In Pitchfork's 2010 review of 'The Story of an Artist' (a six-disc collection of Johnston's early material), Douglas Wolk described "Never Relaxed" as The funniest thing that Johnston ever recorded,' and 'Living Life' as 'A bloodied but unbowed power-pop tune.' Wolk also compared the album to 'More Songs of Pain,' which he called 'A more accomplished if less bracing take on a lot of the same themes. On Billboard's '12 essential Daniel Johnston Tracks' article, both 'Urge' and 'Joy Without Pleasure' were included. ' Willoughby Thom, writing for The Observer's retrospective on Daniel Johnston, describes Songs of Pain favorably, calling it 'Emotional and intensely beautiful,' praising its sincerity, truth, and simplistic lyrics.

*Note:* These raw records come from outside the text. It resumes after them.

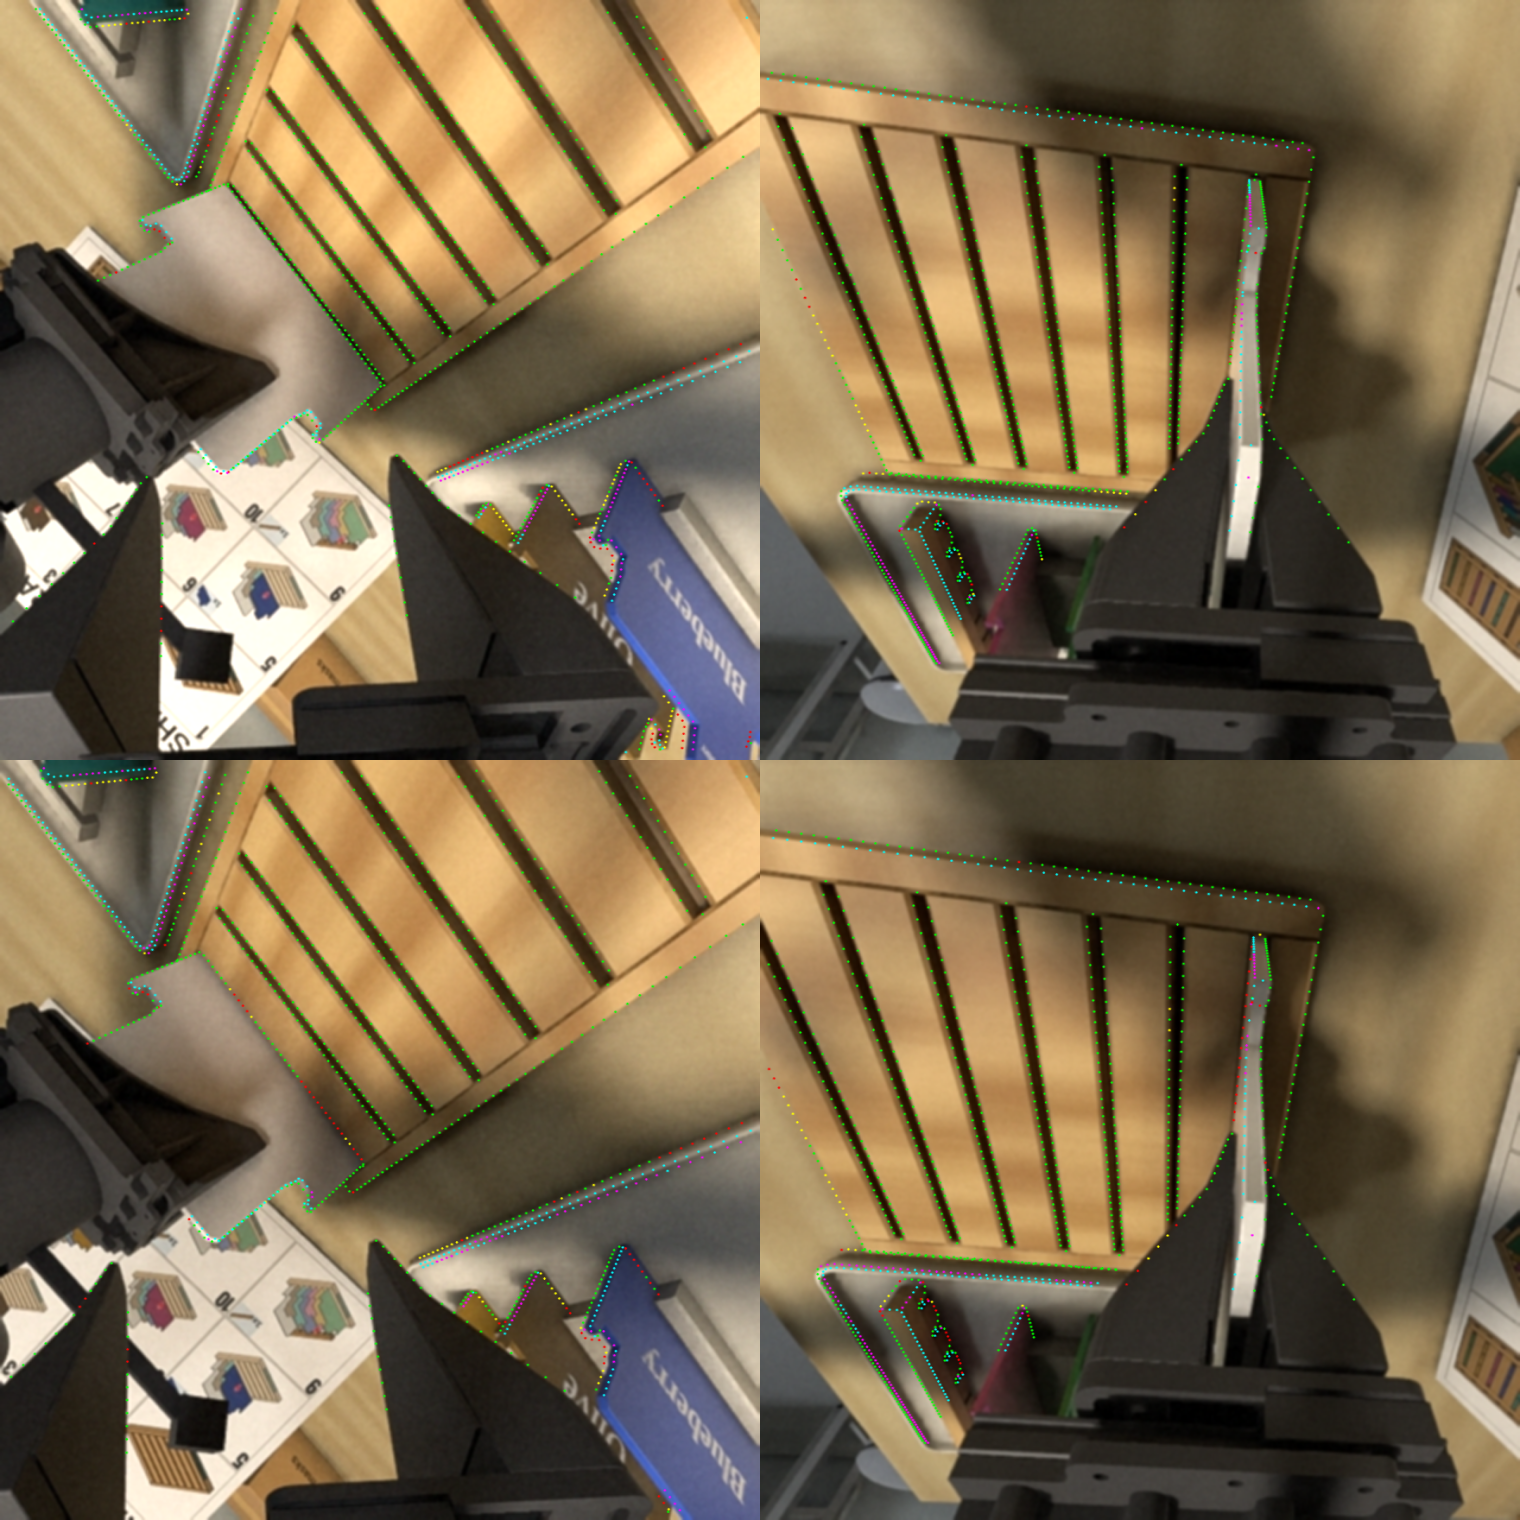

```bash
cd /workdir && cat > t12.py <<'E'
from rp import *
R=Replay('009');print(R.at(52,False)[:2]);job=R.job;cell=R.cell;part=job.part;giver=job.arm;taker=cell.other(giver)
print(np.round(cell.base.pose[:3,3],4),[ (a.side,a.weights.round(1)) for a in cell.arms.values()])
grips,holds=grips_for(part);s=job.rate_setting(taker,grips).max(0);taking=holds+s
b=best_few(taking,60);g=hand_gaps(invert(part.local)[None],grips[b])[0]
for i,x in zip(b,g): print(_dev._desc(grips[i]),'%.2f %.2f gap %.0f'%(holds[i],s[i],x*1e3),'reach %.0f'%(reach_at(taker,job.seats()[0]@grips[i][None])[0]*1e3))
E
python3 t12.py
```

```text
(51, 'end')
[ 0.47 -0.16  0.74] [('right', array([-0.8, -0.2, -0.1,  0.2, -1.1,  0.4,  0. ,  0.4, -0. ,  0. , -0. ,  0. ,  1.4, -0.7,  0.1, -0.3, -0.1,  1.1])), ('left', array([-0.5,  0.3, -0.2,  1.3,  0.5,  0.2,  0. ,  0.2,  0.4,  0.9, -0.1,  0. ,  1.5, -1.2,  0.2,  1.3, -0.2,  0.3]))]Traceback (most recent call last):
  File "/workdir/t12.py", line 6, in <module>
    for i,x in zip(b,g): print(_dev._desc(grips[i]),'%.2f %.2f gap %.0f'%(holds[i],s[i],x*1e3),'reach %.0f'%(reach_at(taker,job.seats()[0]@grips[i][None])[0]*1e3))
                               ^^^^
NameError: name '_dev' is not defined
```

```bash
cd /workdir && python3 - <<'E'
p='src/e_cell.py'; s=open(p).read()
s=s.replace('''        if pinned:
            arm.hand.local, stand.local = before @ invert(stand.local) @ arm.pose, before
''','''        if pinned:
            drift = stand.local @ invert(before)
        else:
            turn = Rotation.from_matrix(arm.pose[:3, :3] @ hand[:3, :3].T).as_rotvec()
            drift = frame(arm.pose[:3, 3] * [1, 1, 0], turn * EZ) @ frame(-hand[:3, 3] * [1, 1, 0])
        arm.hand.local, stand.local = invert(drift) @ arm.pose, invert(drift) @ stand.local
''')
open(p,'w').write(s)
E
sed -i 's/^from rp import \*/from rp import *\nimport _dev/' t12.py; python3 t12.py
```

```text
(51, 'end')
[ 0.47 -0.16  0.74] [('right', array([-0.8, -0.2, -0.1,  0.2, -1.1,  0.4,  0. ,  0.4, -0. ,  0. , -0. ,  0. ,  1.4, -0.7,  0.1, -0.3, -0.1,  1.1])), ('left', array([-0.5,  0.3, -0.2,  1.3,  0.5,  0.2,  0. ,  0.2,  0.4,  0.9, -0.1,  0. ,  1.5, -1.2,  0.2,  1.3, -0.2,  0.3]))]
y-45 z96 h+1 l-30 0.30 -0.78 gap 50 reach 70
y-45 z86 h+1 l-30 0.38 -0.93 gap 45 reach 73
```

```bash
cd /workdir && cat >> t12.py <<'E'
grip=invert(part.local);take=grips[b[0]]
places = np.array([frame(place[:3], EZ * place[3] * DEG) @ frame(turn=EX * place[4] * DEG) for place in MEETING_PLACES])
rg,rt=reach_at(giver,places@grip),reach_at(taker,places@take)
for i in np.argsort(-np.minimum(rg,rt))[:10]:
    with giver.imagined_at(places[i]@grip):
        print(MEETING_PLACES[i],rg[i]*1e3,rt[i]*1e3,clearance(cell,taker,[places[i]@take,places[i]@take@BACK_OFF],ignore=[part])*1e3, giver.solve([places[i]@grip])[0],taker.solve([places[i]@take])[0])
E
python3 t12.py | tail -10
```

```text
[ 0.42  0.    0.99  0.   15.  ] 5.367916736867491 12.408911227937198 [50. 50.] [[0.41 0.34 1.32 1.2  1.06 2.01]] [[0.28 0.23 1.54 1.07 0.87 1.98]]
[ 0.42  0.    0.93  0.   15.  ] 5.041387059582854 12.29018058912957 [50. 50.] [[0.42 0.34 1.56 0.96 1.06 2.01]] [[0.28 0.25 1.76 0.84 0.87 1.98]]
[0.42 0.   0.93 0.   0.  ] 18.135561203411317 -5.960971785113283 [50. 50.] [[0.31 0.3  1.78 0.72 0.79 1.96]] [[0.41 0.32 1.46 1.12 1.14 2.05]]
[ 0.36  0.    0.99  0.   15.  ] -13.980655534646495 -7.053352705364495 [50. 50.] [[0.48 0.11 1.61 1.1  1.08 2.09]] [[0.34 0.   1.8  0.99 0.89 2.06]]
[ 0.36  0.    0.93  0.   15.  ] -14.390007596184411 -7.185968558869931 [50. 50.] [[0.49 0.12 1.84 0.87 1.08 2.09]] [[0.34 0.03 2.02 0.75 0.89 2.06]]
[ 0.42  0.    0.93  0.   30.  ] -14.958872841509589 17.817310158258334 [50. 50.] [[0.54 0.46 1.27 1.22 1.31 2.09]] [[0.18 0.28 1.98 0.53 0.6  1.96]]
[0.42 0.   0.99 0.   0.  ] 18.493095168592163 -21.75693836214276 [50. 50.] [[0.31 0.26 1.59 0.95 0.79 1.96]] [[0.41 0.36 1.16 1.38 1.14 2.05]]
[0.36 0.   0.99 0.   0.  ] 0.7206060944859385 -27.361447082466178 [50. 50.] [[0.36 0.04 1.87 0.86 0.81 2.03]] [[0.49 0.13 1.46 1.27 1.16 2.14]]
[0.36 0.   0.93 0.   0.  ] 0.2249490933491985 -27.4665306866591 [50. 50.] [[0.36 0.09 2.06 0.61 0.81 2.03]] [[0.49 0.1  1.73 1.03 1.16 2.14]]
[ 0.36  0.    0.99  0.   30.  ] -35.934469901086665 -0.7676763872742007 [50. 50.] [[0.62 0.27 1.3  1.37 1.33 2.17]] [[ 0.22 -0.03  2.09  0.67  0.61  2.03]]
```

In July 2021, the RO2 Gallery in Dallas, Texas, hosted an exhibition of Johnston's art named after the album, 'Story of an Artist & Songs of Pain'. In 2023, a 2xLP version of the album was released, featuring eight bonus tracks.

=== Influence ===
In Hi How Are You, a book written on Johnston's career, Songs of Pain was listed as one of Kathy McCarty's most favored albums by the artist and she included five songs from the album on her 1994 tribute to Johnston, Dead Dog's Eyeball. In 1995, her cover of "Living Life" was featured in the romantic drama film, Before Sunrise.

== Track listing ==

Side one
| No. | Title | Length |
|---|---|---|
| 1. | "Grievances" | 2:49 |
| 2. | "A Little Story" | 3:30 |
| 3. | "Joy Without Pleasure" | 1:55 |
| 4. | "Never Relaxed" | 3:28 |
| 5. | "Brainwash" | 2:40 |
| 6. | "Pot Head" | 3:23 |
| 7. | "Wicked World" | 2:35 |
| 8. | "Lazy" | 2:41 |
| 9. | "I Save Cigarette Butts" | 5:26 |
| Total length: |  | 28:27 |

Side two
| No. | Title | Length |
|---|---|---|
| 10. | "Like a Monkey in a Zoo" | 3:28 |
| 11. | "Wicked Will" | 1:45 |
| 12. | "An Idiot's End" | 4:36 |
| 13. | "Wild West Virginia" | 2:39 |
| 14. | "Since I Lost My Tooth" | 1:21 |
| 15. | "Urge" | 2:36 |
| 16. | "Living Life" | 4:08 |
| 17. | "Tuna Ketchup" | 2:06 |
| 18. | "Premarital Sex" | 3:05 |
| 19. | "Don't Act Nice" | 0:37 |
| 20. | "Hate Song" | 2:07 |
| Total length: |  | 28:28 |

2023 vinyl re-issue bonus tracks
| No. | Title | Length |
|---|---|---|
| 21. | "Lead Belly Was An Outlaw" |  |
| 22. | "I Love You (I'd Like To Read You Some Poetry)" |  |
| 23. | "Why Don't You Love Me True?" |  |
| 24. | "I'm A Rambling Kinda Guy" |  |
| 25. | "Sleepy Lagoon" |  |
| 26. | "Natalie Queen Of Weirton" |  |
| 27. | "Golly Gee" |  |
| 28. | "You Need A Reason" (With Tom Gruda. Sr) |  |

== Release history ==

Year: Label; Format; Region; Notes
1988: Stress Records; Cassette; USA
2003: Dualtone; CD; As part of The Early Recordings, a 2-CD box set also containing 'More Songs of Pain'
2009: Stress Records; Cassette
2010: Munster Records; CD; Spain; As part of The Story Of An Artist, a 6-disc box set containing Johnston's albums recorded while living with his parents between 1980–1983.
LP
Eternal Yip Eye Music: Cassette; USA
2014
2019: CD-R
2023: Eternal Yip Eye Music / BMG; LP; USA; With eight outtakes as bonus tracks.